La conferma è arrivata in modo quasi silenzioso, ma il suo peso è tutt’altro che marginale, Samsung ha deciso che Exynos 2600 nascerà senza modem integrato. Una scelta che sorprende perché va contro una tendenza ormai data per scontata nel settore dei processori per smartphone, dove l’integrazione del modem è considerata una soluzione logica, pratica ed efficiente. Negli ultimi anni l’industria si è mossa quasi compatta in questa direzione, puntando su chip “tutto in uno” capaci di ridurre ingombri, consumi e complessità progettuale. Proprio per questo la decisione di Samsung non passa inosservata e accende il dibattito su quali siano oggi le vere priorità nello sviluppo dei SoC di fascia alta.

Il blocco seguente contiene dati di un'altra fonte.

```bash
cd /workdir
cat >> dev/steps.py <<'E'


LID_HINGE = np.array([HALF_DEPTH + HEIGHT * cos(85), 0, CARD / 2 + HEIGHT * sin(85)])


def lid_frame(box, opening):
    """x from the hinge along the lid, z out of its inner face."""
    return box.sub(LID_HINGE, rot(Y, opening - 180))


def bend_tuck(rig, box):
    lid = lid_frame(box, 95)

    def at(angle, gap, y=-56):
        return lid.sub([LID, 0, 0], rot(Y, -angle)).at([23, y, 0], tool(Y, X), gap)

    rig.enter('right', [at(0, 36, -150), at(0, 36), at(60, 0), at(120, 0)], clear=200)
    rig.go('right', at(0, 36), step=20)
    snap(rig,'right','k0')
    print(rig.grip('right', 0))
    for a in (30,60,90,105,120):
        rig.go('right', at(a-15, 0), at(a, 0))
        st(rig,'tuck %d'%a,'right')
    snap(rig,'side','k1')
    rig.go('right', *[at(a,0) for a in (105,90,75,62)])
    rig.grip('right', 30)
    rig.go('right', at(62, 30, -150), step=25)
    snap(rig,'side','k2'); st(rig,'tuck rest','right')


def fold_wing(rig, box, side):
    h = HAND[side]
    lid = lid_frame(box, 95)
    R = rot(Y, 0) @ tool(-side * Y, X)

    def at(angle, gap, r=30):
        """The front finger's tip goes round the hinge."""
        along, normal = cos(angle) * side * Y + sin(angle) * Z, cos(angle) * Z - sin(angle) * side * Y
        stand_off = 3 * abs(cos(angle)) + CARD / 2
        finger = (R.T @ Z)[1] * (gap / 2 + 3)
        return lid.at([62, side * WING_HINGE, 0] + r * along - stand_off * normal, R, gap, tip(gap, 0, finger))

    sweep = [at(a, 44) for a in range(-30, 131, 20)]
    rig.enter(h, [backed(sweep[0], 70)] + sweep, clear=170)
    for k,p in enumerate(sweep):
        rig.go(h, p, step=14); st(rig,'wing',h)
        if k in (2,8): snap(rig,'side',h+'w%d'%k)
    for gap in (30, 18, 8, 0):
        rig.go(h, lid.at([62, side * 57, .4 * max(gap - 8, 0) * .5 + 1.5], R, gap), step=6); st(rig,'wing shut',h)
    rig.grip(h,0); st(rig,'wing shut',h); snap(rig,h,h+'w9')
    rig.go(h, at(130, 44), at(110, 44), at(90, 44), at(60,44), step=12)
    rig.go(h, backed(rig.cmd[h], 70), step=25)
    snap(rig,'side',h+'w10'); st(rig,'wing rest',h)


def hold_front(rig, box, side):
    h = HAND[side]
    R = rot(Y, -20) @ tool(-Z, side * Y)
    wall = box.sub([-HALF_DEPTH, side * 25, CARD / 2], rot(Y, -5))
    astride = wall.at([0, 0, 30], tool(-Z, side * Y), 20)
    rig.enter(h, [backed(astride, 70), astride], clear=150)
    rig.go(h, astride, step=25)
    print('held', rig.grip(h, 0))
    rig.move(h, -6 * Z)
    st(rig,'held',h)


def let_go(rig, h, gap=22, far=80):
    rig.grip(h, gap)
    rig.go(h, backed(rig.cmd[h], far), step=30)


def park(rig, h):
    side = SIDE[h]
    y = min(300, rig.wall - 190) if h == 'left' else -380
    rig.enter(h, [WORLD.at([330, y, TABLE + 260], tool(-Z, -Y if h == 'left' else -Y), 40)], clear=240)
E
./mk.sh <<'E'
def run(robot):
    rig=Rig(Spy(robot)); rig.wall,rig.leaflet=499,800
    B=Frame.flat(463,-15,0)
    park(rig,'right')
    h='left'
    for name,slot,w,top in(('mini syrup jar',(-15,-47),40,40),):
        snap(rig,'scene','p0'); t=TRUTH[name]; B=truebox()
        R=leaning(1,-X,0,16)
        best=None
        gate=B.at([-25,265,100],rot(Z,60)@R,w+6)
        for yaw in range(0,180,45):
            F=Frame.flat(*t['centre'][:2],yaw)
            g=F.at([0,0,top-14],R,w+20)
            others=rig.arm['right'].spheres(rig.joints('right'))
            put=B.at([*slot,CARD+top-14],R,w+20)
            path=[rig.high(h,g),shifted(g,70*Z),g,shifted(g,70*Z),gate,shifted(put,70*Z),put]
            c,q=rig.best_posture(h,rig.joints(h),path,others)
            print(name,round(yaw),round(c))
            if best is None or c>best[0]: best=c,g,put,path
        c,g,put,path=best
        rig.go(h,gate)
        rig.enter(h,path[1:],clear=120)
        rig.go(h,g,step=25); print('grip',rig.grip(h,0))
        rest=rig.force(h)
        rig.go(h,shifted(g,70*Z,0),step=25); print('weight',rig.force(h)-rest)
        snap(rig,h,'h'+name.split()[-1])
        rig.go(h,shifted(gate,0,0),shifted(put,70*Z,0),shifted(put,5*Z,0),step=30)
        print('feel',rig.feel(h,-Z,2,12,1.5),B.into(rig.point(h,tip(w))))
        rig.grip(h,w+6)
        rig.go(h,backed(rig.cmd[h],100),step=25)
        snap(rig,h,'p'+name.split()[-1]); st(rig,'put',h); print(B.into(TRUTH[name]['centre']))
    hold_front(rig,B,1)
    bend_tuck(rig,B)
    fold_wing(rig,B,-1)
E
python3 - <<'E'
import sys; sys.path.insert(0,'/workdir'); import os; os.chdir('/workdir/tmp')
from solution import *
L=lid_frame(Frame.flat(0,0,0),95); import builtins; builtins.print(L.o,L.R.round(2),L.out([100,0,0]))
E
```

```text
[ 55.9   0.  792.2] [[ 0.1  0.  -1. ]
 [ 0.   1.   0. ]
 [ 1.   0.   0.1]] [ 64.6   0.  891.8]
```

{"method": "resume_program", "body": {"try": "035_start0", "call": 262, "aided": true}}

Il caso è ancora più interessante se si guarda al contesto in cui nasce Exynos 2600. Il chip sarà realizzato con processo produttivo a 2 nanometri, una tecnologia estremamente avanzata che promette benefici importanti in termini di densità, prestazioni ed efficienza energetica. In teoria, un nodo così raffinato dovrebbe compensare almeno in parte l’assenza del modem integrato, ma nella pratica il quadro resta complesso. L’impatto sull’autonomia finale di uno smartphone dipende da una combinazione di fattori così ampia da rendere ogni previsione fragile. Parliamo di carichi di lavoro, dissipazione, ottimizzazione software, gestione delle frequenze e perfino il comportamento delle reti mobili nei diversi mercati.
Non è un caso se la stessa Samsung sembra muoversi con cautela, limitando l’adozione di Exynos 2600 a pochi modelli e a una distribuzione geografica ristretta, che dovrebbe riguardare soprattutto alcuni Galaxy S della prossima generazione.
Exynos, compromessi e strategie dietro le quinte
Osservando la scelta con uno sguardo più ampio, emerge però un’altra lettura possibile. Rinunciare al modem integrato libera spazio sul die e concede maggiore flessibilità ai progettisti, che possono ridistribuire le superfici a favore di CPU, GPU e unità dedicate all’intelligenza artificiale. In un momento in cui le prestazioni computazionali e l’elaborazione locale dell’AI stanno diventando centrali, questa libertà progettuale può rappresentare un vantaggio concreto. Non è solo una questione di potenza pura, ma anche di layout interno degli smartphone, gestione del calore e possibilità di sperimentare soluzioni diverse rispetto al passato.
Il confronto con Apple viene naturale, perché l’azienda è l’unica ad aver percorso una strada simile, seppur con una strategia differente e tempi molto più lunghi. Samsung, invece, sembra voler testare sul campo una soluzione controcorrente senza stravolgere immediatamente tutta la propria gamma. I primi dispositivi che adotteranno Exynos 2600, probabilmente appartenenti alla famiglia Galaxy S26, diventeranno così una sorta di banco di prova reale, utile per misurare pro e contro di questa architettura.
Alla fine, la vera posta in gioco non è stabilire se il modem esterno sia “meglio” o “peggio”, ma capire se questa scelta permetterà a Samsung di recuperare terreno sul fronte delle prestazioni e dell’efficienza complessiva.